For most people, the perception is that the Wii U is nothing more than a slightly different version of the Wii. The marketing was all wrong for this console. Most people’s perceptions of this system are completely skewed. They really don’t know what the Wii U is other than just being another Wii. This issue is cemented by naming the system the ‘Wii U’.  It should have had an entirely different name without the word ‘Wii’. Unfortunately, the Wii was mostly a fad and not a true long-lasting gaming system. It picked up steam at first not because it was great, but because people latched onto the group gaming quality. For a time, people liked the ‘invite people over for a party’ quality of the Wii. This group gaming quality was something no other gaming system had up to that point. Then came the Kinect and the Move controllers and competition wiped that advantage out.

The Wii U design has decidedly dropped the idea of group gaming in lieu of the Gamepad which firmly takes gaming back to a single player experience. Yes, the Wii U does support the sensor bar, but few Wii U games use it. Worse, the Wii U doesn’t even ship with the Wiimote or Nunchuk, firmly cementing the single player experience. Only Wii compatible games use the sensor bar for the multiple player experience. Because of the focus back to single player usage, this again says Nintendo is trying to rope in hardcore gamers.

Unfortunately, the marketing plan for the Wii U just isn’t working. The box coloring, the logo, the name and the way it looks seems like a small minimal upgrade to the Wii. Until people actually see a game like Batman Arkham City, the Amazing Spider-Man or Call of Duty actually play on the Wii U, they really don’t understand what the ‘big deal’ is. Worse, they really don’t see a need replace their aging Wii with this console knowing that they rarely play it at this point anyway. So, when the Wii U was released, the average Wii user just didn’t understand the Wii U appeal. The Wii U marketing just didn’t sell this console to either the family audience or to the hardcore gamer correctly.

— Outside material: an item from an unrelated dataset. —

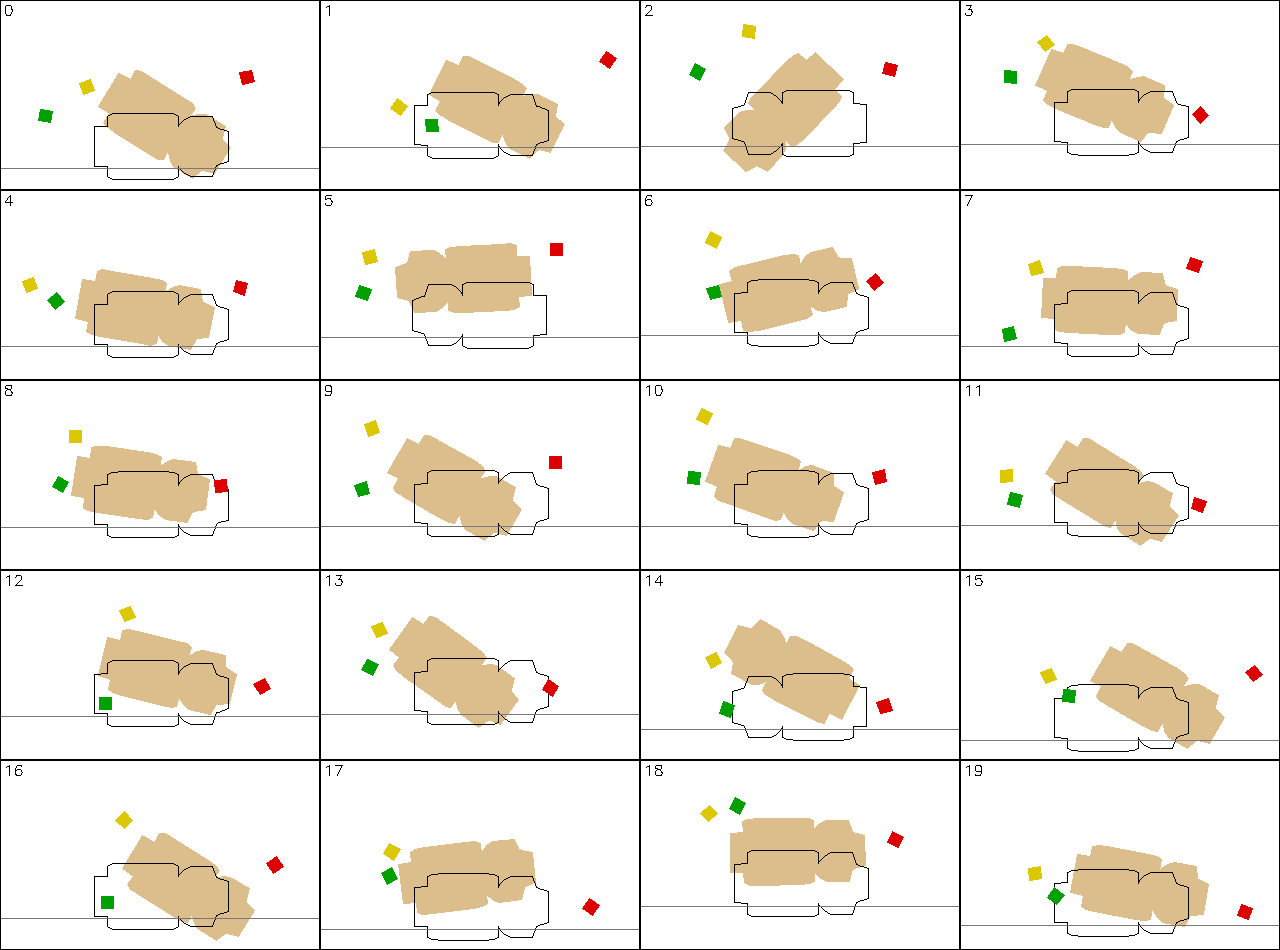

Bad Controller Button Placement

The final piece of this puzzle may seem insignificant, but it’s actually very significant to the hardcore game player. Because the PS3 and the Xbox map action buttons identically to the controller across games, you always know that when you press A, it’s going to do the same thing on the Xbox or the PS3.  So, you can move seamlessly between either console and play the same game without having so shift your button pressing pattern. In other words, you can play blind because the button location+action is identical between the Xbox and the PS3.  The buttons placement is then as follows:

Y/Triangle = 12 o’clock, B/Circle = 3 o’clock, A/X = 6 o’clock, X/Square = 9 o’clock (Xbox / PS3)

The actions of Y and Triangle are the same between the systems.  The actions of B and Circle are the same and so on. If you play Call of Duty on PS3 or Xbox, you always press the button at the 6 o’clock position to perform the same action.

The Wii U designers decided to place the buttons in opposition to the Xbox & PS3. The button placement for Wii U:

X = 12 o’clock, A = 3 o’clock, B = 6 o’clock, Y = 9 o’clock (Wii U)

This button placement would be fine if A (3 o’clock) on the Wii performed the same action as the B/Circle (3 o’clock position) on the Xbox and PS3. But, it doesn’t. Instead, because the Wii’s controller is labeled ‘A’ (3 o’clock position), it has the same function as the ‘A/X’ (6 o’clock position) button the Xbox and PS3. The ‘B’ button at (6 o’clock) matches the B/Circle (3 o’clock) on the Xbox/PS3. This means that you have to completely reverse your play on the Wii U and retrain yourself to press the correct button. This means you can’t play blind. This is a difficult challenge if you’ve been playing game franchises on the Xbox for 10 years with the Xbox/PS3 button and action placement. This would be like creating a reversed QWERTY keyboard so that P starts on the left and Q ends on the right and handing it to a QWERTY touch typist.  Sure, they could eventually learn to type with keys in this order, but it’s not going to be easy and they’re going to hit P thinking it’s Q and such for quite a while.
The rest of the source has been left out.